La réalité visible du monde est expansible, elle se dilate et se contracte, elle est fluide et cinétique, elle s’organise selon ses propres lois mécaniques, particulièrement en milieu naturel, elle est volatile car soumise à l’écoulement du temps et à l’excédent comme à l’absence de lumière, elle dispose d’une énergie considérable et occupe tout espace, tout volume, sans déperdition ni changement de nature, car elle renouvelle sa présence à l’infini. Il serait tentant de qualifier de ces mêmes termes, tous relatifs à un gaz, le processus de pensée visuelle du monde que déploie Joachim Bonnemaison, et pareillement la nature des représentations par l’image qui en émanent, si paradoxalement ils ne s’appliquaient à une substance invisible pour les yeux … ! C’est pourquoi la prétention à rendre compte du monde, à en épuiser les formes, à en embrasser l’étendue, fut-ce en y forant des puits par la photographie en tant qu’acte plastique, requiert de s’armer en miroir de souple démesure, de refus des bornes, d’aptitudes à l’infiltration, l’expansion, la compression, voire à la combustion et même à l’explosion, tout cela mâtiné d’une bonne dose d’obsession positive.

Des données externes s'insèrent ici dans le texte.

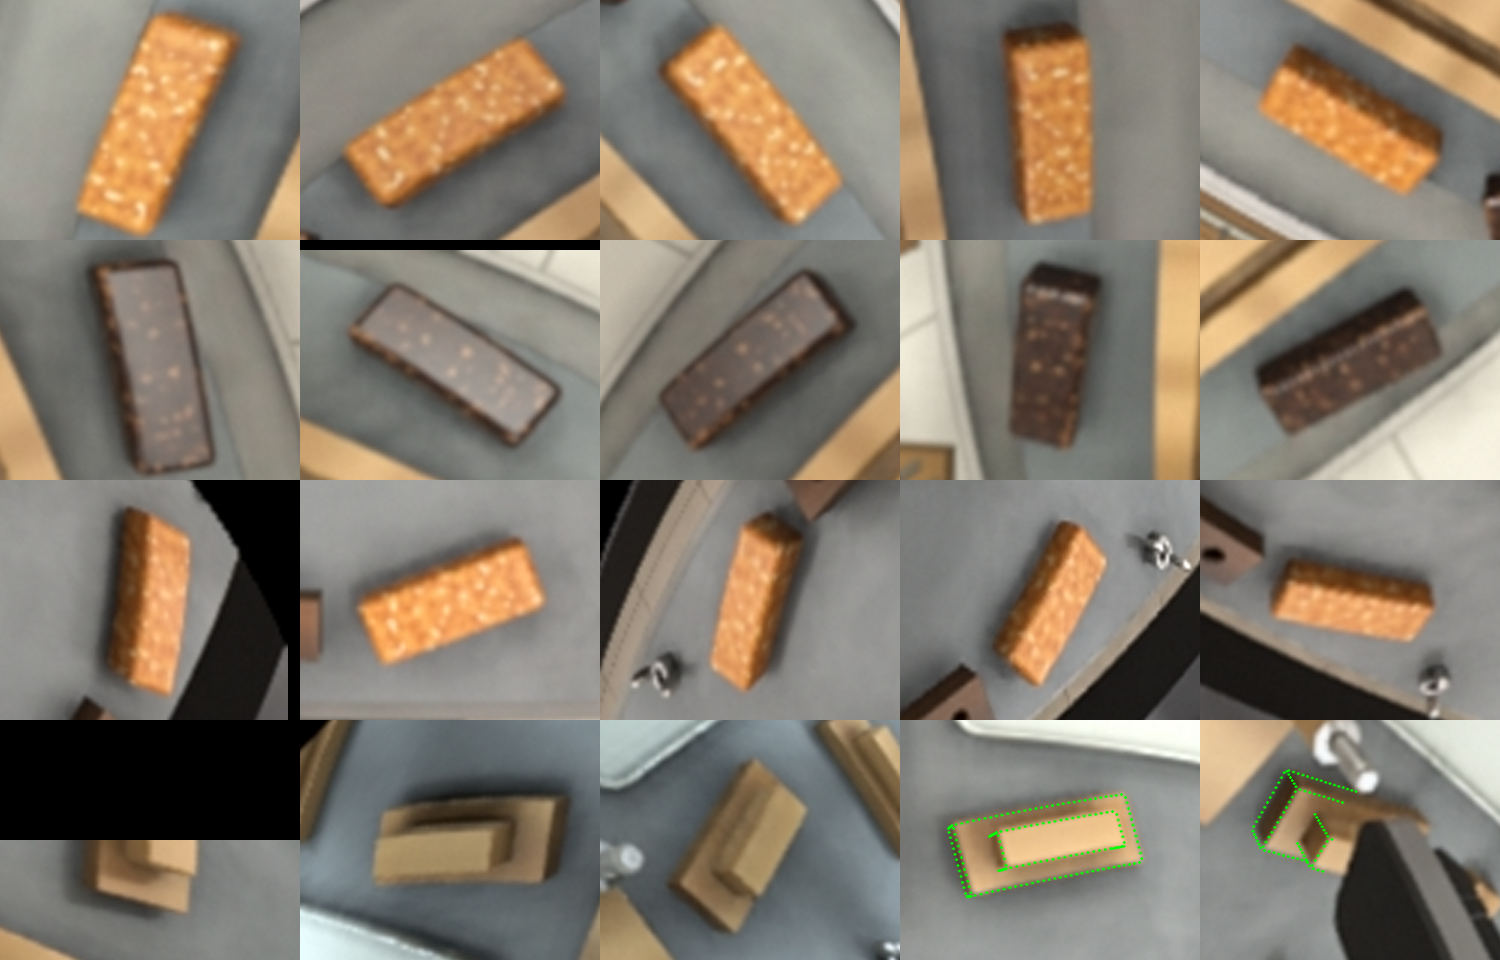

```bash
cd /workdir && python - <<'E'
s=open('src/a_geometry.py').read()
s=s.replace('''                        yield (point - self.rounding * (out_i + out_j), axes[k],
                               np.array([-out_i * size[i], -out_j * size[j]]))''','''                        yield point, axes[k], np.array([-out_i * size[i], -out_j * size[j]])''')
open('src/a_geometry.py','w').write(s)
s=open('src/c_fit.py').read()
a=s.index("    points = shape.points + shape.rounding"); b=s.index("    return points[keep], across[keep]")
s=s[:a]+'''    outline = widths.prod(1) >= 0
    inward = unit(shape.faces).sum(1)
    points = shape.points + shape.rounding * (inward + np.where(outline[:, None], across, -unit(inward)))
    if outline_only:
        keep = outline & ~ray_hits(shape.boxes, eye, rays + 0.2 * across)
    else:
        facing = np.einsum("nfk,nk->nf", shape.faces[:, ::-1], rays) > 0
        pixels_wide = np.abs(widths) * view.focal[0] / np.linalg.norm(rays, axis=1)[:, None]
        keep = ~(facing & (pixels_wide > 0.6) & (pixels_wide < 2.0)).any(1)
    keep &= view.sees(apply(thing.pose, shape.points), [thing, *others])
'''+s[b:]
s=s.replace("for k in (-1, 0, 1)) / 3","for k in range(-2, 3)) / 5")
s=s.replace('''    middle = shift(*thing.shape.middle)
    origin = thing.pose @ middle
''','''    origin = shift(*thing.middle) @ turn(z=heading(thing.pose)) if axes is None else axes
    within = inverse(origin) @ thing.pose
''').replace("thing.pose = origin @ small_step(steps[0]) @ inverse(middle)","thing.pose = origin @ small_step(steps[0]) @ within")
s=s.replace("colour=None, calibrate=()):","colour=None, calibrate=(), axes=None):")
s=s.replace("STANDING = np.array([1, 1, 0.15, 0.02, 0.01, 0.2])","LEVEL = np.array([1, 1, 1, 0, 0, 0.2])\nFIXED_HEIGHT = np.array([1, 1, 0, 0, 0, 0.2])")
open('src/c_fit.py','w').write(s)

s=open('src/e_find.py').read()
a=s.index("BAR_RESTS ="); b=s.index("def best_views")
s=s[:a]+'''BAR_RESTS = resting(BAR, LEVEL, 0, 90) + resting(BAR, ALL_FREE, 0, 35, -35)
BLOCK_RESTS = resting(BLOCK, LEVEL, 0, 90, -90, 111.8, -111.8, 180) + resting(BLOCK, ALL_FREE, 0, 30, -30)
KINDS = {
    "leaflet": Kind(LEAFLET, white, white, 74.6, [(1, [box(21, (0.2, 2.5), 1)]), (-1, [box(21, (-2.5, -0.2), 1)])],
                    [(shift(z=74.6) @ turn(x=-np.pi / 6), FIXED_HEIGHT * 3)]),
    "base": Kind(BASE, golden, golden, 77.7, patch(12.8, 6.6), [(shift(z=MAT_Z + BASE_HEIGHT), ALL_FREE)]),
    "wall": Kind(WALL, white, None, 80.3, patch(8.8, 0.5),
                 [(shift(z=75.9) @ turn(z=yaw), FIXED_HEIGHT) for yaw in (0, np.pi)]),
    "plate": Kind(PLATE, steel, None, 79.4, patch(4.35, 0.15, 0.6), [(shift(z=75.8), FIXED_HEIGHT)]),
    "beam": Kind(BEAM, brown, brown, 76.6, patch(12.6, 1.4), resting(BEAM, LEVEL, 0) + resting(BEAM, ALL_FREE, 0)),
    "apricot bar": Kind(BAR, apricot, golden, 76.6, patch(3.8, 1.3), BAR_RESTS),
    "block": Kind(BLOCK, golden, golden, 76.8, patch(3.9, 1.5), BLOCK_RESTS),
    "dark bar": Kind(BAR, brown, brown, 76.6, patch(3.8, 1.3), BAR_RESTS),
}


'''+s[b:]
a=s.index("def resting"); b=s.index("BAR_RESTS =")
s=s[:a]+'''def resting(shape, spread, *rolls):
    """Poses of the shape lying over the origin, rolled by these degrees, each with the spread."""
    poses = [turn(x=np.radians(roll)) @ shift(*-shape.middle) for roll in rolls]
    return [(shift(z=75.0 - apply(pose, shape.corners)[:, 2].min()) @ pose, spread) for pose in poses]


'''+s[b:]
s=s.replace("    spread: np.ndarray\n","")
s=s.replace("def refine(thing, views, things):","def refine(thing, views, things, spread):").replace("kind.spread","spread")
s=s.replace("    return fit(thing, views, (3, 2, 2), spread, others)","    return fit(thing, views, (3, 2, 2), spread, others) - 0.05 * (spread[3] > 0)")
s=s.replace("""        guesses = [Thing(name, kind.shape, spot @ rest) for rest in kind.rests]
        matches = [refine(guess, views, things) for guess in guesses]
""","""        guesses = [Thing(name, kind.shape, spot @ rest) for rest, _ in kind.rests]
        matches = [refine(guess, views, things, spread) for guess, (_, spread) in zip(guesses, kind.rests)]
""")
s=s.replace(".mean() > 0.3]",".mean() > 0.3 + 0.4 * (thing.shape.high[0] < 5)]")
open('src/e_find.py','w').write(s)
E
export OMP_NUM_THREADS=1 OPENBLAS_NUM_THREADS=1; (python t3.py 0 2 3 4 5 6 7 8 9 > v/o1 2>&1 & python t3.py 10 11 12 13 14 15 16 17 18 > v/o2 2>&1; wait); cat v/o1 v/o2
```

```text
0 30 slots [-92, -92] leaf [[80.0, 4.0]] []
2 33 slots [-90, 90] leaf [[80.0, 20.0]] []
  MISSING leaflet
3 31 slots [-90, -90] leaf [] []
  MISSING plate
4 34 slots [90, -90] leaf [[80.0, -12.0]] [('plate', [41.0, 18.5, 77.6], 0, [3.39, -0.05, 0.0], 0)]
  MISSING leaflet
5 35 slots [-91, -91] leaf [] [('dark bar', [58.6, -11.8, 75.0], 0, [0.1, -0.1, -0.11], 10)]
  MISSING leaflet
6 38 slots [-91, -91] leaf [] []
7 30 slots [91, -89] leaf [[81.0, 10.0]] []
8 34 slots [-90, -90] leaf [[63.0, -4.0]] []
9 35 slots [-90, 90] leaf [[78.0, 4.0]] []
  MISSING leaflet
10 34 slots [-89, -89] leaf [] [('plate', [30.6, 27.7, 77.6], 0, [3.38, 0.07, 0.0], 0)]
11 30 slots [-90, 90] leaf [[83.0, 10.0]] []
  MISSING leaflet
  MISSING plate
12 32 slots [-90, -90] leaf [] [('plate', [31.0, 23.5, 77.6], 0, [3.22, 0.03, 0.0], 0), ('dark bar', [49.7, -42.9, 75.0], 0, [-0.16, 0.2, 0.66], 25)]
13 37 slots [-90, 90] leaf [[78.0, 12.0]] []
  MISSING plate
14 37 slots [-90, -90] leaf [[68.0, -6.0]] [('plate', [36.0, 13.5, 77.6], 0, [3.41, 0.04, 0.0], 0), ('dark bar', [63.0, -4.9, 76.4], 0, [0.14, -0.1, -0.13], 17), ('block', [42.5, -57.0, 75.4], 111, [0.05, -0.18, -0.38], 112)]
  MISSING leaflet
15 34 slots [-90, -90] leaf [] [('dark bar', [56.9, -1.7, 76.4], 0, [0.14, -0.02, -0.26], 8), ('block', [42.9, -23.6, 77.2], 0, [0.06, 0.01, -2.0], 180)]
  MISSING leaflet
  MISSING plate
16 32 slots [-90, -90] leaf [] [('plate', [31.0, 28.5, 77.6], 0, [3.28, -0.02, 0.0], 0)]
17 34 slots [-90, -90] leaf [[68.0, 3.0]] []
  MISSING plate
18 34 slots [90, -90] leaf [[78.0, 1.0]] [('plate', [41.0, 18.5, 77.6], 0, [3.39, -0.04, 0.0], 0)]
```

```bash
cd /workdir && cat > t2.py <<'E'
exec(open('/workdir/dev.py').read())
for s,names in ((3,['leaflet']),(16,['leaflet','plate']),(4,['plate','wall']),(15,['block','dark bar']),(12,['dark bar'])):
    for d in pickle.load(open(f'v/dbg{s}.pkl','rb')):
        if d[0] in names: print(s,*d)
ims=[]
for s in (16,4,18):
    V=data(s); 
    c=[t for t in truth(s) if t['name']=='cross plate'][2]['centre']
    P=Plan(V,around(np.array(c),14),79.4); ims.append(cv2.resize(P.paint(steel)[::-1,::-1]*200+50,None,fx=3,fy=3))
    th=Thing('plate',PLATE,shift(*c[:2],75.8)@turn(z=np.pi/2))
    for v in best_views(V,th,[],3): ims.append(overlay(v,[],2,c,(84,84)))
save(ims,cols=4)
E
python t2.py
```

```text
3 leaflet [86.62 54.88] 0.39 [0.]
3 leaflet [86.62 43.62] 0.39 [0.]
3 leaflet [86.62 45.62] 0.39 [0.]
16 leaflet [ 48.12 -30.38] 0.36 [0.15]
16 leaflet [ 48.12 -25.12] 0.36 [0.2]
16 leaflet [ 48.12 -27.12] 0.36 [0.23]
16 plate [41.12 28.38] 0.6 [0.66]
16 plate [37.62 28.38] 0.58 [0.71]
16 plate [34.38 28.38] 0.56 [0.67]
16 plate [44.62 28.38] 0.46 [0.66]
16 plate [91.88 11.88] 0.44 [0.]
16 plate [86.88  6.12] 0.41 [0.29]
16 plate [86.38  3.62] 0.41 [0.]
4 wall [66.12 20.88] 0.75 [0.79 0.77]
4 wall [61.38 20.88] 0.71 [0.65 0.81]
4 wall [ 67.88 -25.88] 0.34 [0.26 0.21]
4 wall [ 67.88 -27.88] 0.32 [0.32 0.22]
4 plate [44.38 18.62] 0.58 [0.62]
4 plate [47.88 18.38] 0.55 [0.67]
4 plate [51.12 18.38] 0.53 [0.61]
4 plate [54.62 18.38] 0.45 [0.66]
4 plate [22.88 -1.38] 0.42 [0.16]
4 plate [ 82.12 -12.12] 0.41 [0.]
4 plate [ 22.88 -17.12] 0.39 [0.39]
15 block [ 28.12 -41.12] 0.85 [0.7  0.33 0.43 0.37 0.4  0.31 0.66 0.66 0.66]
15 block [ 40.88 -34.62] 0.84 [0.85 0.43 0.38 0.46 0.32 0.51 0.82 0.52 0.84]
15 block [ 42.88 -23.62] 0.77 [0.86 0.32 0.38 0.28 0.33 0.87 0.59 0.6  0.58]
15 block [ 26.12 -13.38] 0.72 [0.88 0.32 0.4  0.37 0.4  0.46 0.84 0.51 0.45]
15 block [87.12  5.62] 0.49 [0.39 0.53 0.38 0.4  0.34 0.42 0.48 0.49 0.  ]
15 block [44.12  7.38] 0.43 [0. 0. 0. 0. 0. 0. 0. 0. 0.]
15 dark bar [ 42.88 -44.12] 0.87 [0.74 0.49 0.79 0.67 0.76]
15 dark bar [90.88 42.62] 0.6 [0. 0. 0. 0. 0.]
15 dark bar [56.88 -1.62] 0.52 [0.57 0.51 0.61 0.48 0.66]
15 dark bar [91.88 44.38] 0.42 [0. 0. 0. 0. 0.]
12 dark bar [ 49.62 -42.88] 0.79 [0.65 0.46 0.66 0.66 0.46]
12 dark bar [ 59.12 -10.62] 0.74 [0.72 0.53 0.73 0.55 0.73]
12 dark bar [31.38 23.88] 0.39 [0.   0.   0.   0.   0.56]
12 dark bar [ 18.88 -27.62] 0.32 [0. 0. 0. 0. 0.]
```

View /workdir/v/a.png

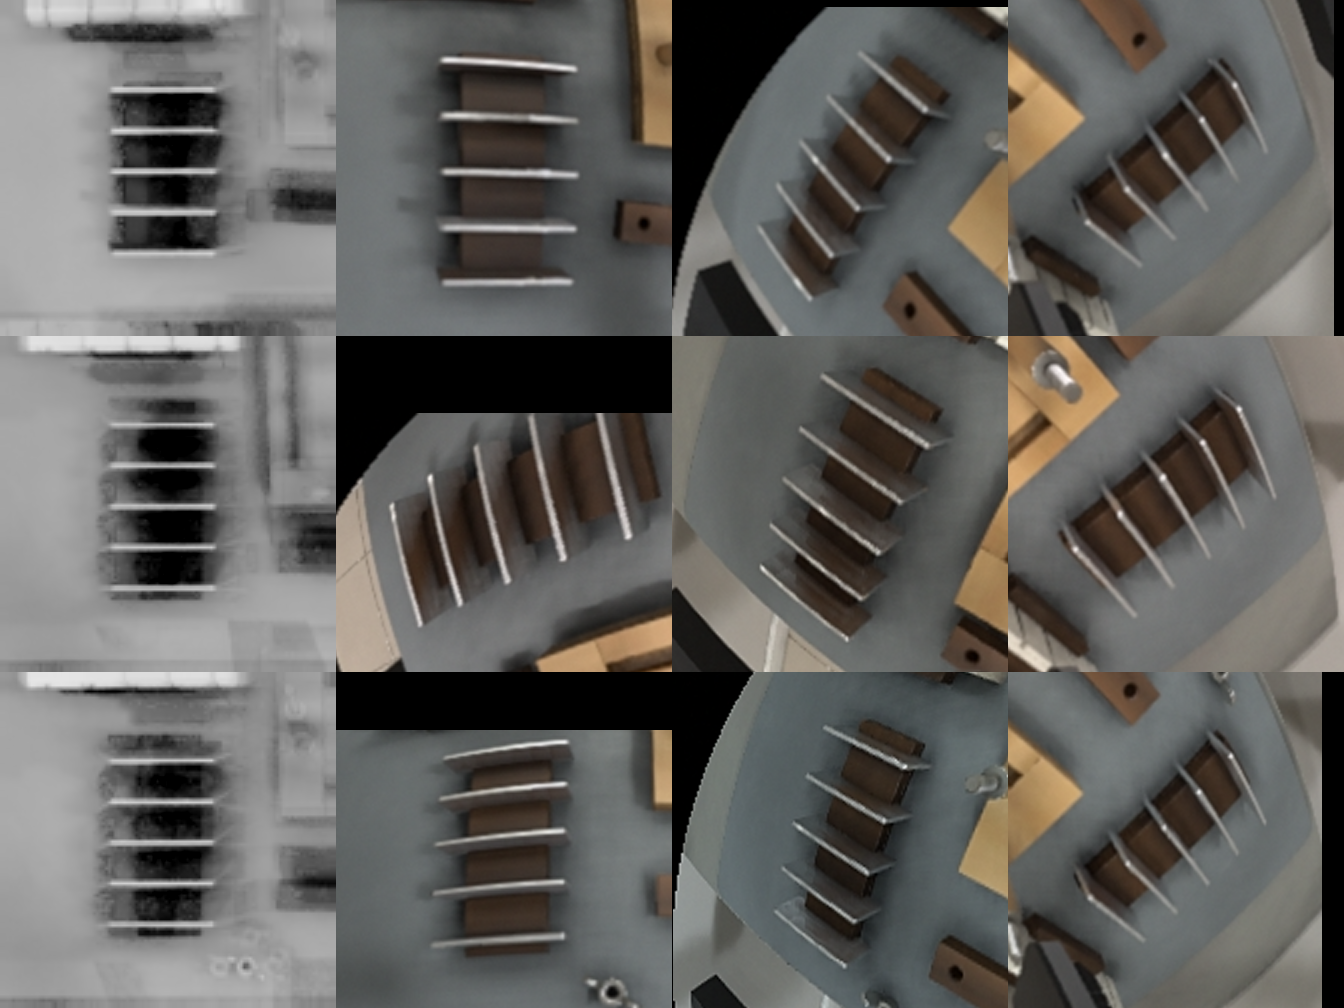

Les prodiges obtenus dans le rendu photographique : richesse vibrante des couleurs, intensité vivace des formes, précision du traitement des données du lieu et de celui de la lumière de forme hémisphérique qui, tour à tour, les cisèle ou les baigne, tiennent aussi à la chaîne argentique dont tant de maillons se sont brisés ou perdus ces dernières années que de très rares productions artistiques en bénéficient encore. Joachim Bonnemaison a voulu sa « Suite verte » comme un chant du cygne à la gloire de l’argentique, depuis les prises de vue en ektas 4/5 ou 20/25 jusqu’aux tirages somptueux sur Cibachrome qui revendiquent leur origine, et dont seuls trois exemplaires pourront voir le jour. C’est ainsi que Joachim Bonnemaison mène depuis 1973 son épopée en photographie, à l’épreuve des réalités visibles du monde qu’il s’est donné pour mission de représenter, dans une échappée libre sur d’autres circuits que le peloton, ceux qu’il s’invente, pour nous livrer aujourd’hui quelques uns des paysages que son regard a mérités !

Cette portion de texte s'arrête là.